プログラミング言語を知ることなんかよりも、これらの質問の方がよほどアプリの本質に迫ることができる。

これらは一見すると見過ごされて軽視されがちではあるが、本当に難しくてカンタンには攻略できないことばかりだ。あまりにも難しくてついつい見て見ぬ振りをしてしまいたくもなる。

自分のアプリに対して「集客をどうするんだ?」「どうやってユーザーを呼び込む?」「どうやったら飽きさせないようにできるのか?」と自問自答するのはとてもツラい。疲れる。

プログラミング言語のことなんかを聞いてしまうのは、ある意味でその方が楽だからだ。技術的な話は集客などのアプリの本質的課題と比較すると不透明さがなくて、話すのも楽だ。

そんな楽なところに流れていたら、自分のアプリが良くなるわけない。

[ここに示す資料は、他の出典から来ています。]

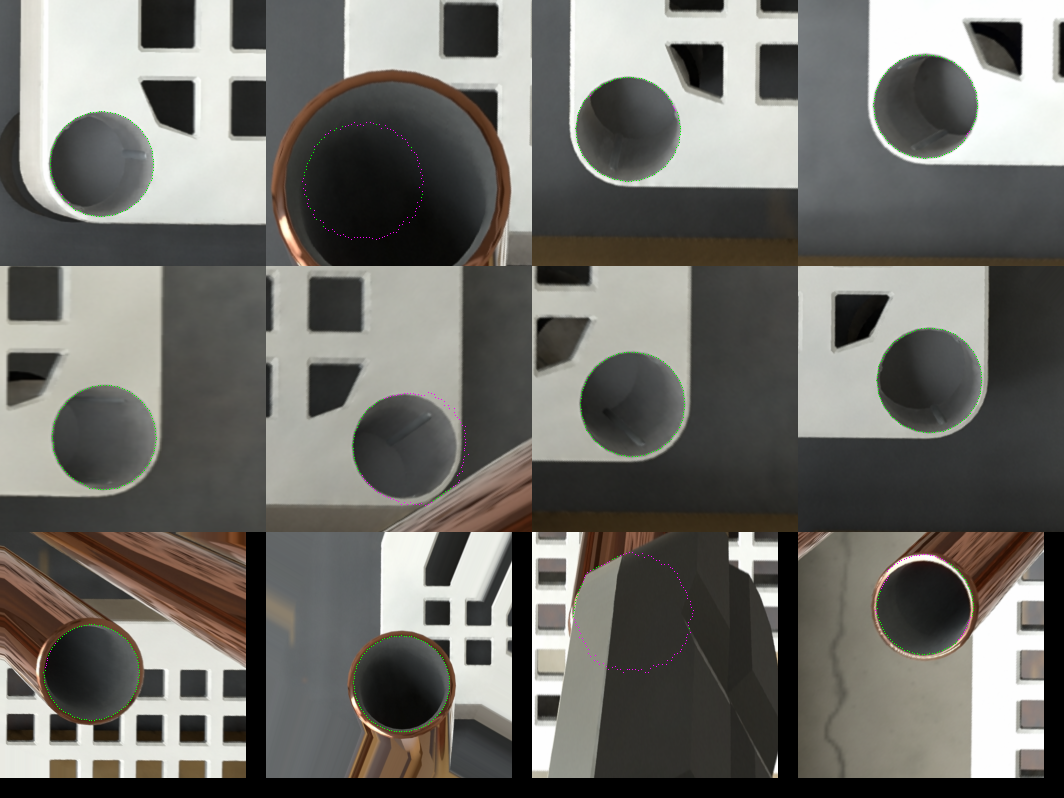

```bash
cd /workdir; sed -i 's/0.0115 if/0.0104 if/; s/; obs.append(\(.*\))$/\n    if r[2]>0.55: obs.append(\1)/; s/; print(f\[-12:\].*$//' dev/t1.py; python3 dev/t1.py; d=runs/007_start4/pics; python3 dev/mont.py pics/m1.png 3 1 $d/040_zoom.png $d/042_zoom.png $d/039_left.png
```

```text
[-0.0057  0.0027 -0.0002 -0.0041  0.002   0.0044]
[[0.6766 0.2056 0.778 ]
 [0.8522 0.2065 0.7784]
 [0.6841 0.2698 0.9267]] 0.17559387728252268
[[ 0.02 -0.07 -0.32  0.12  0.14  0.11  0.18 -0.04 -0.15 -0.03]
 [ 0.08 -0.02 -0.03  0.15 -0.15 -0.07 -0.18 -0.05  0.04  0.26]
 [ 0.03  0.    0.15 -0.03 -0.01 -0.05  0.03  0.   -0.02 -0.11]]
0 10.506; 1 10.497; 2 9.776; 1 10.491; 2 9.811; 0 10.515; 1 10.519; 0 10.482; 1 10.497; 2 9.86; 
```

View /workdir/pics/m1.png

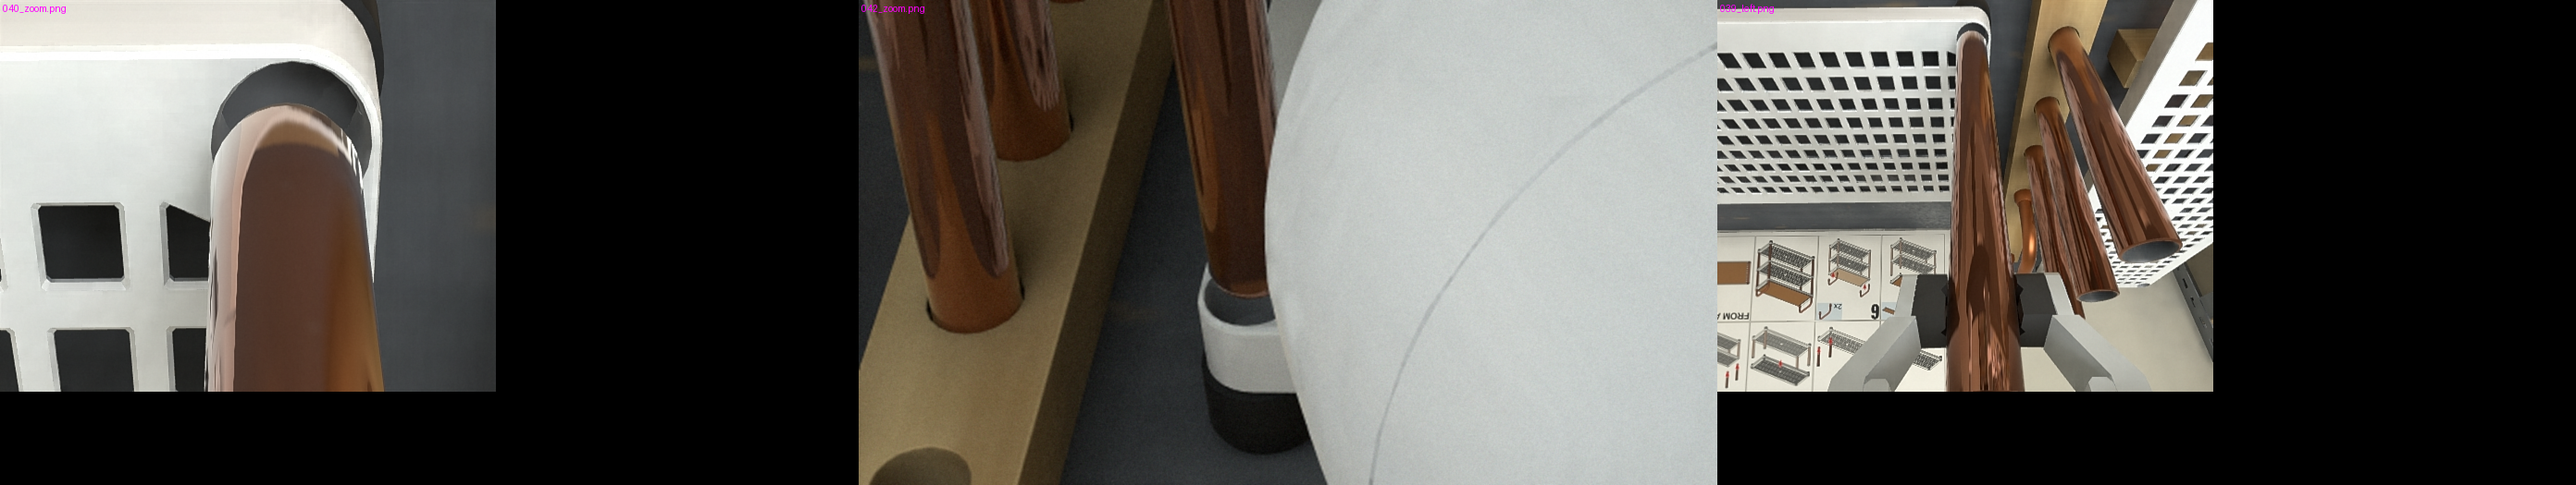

だから少々ダルくても常に直球質問で自分を鼓舞しなければならない。

すごい個人開発者に会った時にはしょうもないフレームワークの質問なんてすっ飛ばして「おい!あんた!どうやってそこから儲けているんだい?!」と聞いて議論すべし。

これをお読みのすごい個人開発者のみなさまへ

うざい、と思われても私は聴きます。じっくり聞かせてもらいます。スパイみたいに根掘り葉掘り聞くつもりですので、ぜひよろしく。